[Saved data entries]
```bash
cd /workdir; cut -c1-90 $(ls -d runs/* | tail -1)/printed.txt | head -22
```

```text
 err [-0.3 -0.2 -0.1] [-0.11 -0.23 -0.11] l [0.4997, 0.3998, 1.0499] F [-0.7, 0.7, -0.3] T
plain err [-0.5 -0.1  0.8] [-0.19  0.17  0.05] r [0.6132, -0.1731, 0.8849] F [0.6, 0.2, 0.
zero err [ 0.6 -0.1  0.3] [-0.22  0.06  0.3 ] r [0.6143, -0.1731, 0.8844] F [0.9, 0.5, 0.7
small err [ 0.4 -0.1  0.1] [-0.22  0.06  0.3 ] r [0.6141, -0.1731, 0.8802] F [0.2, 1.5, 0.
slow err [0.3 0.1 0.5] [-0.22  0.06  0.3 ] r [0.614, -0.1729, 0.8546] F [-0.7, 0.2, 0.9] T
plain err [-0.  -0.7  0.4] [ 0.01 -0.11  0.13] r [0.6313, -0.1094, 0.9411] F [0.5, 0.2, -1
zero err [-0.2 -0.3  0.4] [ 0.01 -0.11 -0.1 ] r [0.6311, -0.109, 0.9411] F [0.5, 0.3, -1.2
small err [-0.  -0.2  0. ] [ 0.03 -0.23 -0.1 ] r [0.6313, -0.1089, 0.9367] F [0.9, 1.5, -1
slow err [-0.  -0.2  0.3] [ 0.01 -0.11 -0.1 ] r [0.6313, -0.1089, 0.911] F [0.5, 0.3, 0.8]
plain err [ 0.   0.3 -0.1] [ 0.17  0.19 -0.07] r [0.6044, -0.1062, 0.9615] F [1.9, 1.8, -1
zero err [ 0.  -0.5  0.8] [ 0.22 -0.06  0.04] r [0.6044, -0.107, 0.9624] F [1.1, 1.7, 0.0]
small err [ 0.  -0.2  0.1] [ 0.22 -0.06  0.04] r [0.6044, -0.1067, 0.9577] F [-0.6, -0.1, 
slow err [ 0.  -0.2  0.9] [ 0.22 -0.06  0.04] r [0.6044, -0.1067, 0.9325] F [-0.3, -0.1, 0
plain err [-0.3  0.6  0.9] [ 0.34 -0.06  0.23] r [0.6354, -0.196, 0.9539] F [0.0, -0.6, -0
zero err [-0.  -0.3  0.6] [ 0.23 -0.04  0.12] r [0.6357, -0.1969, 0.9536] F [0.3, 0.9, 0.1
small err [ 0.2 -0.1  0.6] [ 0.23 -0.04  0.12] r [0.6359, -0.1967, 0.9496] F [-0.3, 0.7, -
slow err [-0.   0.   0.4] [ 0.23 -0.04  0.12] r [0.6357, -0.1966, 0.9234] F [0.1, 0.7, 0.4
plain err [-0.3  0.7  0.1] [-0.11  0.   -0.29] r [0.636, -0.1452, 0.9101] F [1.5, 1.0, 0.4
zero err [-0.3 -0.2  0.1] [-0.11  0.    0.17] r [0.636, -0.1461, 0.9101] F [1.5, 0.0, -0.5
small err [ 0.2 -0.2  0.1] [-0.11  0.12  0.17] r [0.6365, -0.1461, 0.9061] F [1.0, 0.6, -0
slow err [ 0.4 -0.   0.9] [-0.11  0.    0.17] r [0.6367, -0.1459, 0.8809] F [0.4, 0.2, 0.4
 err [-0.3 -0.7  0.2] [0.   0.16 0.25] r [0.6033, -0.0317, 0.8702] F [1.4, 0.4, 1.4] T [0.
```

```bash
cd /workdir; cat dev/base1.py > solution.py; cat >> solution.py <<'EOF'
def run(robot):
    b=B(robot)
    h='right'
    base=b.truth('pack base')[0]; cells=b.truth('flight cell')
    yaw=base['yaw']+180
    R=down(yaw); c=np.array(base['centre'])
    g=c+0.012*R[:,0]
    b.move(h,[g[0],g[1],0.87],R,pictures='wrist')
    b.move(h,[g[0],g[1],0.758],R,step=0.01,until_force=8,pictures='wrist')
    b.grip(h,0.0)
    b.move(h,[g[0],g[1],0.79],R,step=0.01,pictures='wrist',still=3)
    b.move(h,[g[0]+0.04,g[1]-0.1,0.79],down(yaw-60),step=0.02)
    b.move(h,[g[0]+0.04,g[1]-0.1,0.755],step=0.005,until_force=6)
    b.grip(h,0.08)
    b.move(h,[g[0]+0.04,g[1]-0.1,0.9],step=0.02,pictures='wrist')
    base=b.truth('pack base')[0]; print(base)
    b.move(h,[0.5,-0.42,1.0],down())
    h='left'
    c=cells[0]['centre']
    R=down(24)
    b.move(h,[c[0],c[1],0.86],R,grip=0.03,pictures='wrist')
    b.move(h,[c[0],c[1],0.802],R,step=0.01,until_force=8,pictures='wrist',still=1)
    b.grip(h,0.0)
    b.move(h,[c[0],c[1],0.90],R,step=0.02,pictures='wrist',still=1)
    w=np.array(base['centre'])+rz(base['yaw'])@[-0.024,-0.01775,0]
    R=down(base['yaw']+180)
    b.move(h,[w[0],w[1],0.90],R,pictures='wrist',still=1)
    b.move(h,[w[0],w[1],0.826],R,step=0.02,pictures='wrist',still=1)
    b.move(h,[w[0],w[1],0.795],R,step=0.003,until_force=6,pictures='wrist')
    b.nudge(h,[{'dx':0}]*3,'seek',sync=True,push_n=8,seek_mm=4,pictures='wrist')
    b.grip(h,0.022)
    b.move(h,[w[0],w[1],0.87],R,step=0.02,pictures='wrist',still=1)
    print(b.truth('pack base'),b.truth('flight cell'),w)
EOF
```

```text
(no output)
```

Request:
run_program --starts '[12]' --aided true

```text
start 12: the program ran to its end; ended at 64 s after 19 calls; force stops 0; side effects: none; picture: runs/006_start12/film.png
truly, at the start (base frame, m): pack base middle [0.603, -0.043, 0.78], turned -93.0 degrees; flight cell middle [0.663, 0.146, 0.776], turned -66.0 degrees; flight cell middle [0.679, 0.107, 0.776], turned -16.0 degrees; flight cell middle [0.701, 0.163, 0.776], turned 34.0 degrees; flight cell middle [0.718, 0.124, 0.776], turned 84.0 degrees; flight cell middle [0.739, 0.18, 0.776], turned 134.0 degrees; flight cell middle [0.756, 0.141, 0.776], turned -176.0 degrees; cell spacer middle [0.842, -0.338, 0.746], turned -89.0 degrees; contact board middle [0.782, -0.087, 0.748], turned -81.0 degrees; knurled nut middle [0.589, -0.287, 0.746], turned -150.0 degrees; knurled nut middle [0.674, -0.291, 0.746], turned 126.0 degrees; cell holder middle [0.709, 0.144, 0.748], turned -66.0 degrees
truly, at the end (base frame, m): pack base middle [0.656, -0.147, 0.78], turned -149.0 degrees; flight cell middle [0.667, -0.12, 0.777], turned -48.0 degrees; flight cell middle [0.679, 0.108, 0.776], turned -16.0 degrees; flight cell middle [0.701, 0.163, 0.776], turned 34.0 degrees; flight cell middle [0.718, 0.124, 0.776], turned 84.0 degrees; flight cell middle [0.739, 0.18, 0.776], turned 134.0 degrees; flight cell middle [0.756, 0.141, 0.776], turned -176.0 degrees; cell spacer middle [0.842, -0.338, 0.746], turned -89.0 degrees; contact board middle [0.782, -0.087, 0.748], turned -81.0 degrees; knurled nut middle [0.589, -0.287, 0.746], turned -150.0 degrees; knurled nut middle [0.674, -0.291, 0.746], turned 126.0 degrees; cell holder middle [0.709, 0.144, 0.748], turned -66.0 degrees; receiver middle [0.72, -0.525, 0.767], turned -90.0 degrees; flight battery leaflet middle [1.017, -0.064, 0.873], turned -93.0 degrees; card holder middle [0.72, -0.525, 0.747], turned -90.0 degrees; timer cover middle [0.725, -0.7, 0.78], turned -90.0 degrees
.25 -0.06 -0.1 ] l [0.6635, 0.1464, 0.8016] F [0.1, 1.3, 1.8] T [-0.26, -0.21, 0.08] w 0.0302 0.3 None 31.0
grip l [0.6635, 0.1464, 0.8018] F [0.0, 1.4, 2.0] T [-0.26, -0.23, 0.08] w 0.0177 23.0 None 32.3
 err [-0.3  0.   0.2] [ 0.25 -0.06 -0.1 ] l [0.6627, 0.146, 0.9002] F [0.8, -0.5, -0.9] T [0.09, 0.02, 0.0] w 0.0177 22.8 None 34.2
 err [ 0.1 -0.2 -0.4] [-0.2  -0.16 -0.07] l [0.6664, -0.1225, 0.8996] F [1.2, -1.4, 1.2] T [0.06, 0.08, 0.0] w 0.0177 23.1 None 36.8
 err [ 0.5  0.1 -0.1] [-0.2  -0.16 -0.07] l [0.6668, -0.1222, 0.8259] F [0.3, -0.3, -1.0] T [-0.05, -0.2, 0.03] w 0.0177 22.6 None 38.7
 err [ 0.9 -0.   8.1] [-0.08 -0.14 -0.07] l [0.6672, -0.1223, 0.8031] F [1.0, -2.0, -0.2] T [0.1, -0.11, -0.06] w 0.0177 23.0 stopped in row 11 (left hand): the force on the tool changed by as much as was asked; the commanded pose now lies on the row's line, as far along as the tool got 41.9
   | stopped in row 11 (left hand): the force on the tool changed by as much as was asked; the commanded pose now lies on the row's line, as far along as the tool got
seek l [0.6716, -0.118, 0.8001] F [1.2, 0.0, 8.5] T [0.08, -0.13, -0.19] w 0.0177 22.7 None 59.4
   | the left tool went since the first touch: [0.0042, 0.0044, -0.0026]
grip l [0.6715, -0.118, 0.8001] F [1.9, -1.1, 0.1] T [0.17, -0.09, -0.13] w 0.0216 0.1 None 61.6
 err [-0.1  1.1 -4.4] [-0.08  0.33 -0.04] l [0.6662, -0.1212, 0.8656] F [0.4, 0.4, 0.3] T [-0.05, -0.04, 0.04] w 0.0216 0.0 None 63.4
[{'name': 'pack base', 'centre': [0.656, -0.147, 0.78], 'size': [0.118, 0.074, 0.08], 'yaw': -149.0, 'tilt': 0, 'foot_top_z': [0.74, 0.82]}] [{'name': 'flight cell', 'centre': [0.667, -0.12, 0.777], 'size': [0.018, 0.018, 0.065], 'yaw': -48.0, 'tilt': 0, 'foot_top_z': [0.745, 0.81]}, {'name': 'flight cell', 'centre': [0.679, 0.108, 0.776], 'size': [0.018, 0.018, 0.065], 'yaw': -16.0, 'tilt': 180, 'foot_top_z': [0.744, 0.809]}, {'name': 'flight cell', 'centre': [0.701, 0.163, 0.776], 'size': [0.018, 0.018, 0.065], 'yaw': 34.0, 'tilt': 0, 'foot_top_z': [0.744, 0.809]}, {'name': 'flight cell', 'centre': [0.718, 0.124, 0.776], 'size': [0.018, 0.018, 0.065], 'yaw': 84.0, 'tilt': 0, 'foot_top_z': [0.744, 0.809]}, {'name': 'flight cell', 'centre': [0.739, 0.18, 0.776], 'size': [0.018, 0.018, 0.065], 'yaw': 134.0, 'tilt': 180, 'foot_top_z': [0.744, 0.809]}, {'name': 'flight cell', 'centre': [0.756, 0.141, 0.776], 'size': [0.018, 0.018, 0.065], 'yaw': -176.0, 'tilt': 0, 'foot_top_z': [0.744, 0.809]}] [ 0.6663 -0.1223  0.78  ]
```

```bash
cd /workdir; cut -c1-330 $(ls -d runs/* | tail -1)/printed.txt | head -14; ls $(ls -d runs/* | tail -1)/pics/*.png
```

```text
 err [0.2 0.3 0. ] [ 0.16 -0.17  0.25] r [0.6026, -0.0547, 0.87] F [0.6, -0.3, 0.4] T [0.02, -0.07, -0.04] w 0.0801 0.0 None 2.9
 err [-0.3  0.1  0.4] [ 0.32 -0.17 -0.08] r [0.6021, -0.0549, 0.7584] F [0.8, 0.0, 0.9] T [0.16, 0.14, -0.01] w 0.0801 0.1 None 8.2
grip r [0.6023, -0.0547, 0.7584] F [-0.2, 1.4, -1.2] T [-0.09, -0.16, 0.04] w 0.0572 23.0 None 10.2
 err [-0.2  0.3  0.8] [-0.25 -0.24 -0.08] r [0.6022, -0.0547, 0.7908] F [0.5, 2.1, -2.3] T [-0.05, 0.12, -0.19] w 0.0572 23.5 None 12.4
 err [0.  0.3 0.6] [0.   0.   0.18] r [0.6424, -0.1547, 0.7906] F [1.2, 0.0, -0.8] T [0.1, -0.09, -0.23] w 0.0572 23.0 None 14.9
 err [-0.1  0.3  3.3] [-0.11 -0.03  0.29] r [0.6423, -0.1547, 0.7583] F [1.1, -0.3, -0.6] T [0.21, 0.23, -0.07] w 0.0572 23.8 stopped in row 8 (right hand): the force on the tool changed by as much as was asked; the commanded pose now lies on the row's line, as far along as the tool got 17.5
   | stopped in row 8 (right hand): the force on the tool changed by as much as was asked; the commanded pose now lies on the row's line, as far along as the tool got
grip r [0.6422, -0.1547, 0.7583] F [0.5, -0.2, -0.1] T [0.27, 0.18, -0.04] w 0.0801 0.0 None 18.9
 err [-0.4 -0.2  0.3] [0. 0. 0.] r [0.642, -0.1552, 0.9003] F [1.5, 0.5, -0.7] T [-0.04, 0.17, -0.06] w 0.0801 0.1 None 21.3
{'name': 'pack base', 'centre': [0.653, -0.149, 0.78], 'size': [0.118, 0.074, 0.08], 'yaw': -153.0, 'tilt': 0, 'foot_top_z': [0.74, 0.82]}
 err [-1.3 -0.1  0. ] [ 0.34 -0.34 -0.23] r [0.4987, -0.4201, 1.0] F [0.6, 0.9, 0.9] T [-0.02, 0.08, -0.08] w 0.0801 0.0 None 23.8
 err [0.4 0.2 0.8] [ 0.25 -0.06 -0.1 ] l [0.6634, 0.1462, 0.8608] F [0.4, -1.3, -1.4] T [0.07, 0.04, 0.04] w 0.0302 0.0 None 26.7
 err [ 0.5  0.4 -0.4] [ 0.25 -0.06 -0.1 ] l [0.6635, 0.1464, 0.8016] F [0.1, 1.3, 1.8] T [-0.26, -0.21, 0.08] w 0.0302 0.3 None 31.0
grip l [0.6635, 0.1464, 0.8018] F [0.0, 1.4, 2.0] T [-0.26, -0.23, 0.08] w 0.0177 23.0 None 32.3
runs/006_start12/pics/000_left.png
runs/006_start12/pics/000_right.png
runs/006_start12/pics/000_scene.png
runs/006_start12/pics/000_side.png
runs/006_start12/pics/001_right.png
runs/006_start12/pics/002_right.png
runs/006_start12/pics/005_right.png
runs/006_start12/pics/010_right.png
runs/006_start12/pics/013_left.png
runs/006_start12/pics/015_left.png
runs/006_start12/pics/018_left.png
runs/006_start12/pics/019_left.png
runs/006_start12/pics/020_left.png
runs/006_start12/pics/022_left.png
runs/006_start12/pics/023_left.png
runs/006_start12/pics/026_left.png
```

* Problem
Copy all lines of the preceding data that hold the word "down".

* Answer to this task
    R=down(yaw); c=np.array(base['centre'])
    b.move(h,[g[0]+0.04,g[1]-0.1,0.79],down(yaw-60),step=0.02)
    b.move(h,[0.5,-0.42,1.0],down())
    R=down(24)
    R=down(base['yaw']+180)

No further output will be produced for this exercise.